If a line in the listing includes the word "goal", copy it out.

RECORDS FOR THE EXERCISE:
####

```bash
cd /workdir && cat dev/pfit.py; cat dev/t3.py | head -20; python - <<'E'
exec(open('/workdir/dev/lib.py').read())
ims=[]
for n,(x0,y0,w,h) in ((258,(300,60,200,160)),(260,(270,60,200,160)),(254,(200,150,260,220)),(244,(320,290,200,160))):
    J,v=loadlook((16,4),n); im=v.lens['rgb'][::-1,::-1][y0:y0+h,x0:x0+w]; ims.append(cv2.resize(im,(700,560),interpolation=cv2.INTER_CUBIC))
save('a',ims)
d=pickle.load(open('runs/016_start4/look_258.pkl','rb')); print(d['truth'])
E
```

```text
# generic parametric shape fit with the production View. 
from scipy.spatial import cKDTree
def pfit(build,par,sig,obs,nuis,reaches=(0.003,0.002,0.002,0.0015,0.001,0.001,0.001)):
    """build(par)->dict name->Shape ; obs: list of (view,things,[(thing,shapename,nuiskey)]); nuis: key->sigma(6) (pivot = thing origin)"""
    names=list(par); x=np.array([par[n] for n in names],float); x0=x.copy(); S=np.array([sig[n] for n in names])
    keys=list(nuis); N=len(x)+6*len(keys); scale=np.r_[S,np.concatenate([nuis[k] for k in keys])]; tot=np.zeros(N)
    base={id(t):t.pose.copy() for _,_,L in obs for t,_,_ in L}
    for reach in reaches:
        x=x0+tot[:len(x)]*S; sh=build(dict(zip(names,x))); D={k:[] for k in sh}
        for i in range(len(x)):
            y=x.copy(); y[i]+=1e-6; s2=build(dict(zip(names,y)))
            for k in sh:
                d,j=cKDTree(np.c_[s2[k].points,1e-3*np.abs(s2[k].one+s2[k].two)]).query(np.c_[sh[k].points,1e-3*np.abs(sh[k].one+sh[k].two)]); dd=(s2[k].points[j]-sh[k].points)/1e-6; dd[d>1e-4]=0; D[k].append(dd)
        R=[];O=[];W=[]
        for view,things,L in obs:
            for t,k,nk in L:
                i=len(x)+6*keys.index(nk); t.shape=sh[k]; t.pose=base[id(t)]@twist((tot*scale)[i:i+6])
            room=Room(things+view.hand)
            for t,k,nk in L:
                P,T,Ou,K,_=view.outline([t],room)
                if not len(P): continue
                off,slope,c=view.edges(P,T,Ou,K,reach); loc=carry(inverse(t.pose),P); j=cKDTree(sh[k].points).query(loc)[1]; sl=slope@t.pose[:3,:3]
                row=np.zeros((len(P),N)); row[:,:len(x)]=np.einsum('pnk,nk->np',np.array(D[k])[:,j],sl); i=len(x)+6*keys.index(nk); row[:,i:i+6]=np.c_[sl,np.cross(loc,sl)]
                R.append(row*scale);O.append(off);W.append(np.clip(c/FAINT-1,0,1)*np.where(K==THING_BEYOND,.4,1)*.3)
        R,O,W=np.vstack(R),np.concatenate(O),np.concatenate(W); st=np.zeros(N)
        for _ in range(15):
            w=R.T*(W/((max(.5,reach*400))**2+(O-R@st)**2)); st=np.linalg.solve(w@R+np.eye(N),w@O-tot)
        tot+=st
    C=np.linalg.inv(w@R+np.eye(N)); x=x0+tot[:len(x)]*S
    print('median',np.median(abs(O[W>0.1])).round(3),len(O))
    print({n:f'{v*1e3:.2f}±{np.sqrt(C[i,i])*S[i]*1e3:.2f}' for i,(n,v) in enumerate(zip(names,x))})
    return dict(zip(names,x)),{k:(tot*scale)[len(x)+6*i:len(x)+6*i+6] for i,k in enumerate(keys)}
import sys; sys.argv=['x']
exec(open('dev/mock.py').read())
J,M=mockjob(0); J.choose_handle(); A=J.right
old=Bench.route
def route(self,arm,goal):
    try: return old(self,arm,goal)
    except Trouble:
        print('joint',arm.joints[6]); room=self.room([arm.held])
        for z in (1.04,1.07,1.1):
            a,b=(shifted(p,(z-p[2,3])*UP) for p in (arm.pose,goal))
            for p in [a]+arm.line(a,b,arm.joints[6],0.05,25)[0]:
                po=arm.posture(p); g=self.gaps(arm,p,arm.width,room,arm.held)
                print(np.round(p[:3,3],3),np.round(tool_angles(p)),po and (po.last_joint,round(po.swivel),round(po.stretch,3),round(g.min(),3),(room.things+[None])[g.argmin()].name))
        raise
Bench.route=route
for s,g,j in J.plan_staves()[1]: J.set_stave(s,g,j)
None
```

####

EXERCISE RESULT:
def route(self,arm,goal):
    try: return old(self,arm,goal)
            a,b=(shifted(p,(z-p[2,3])*UP) for p in (arm.pose,goal))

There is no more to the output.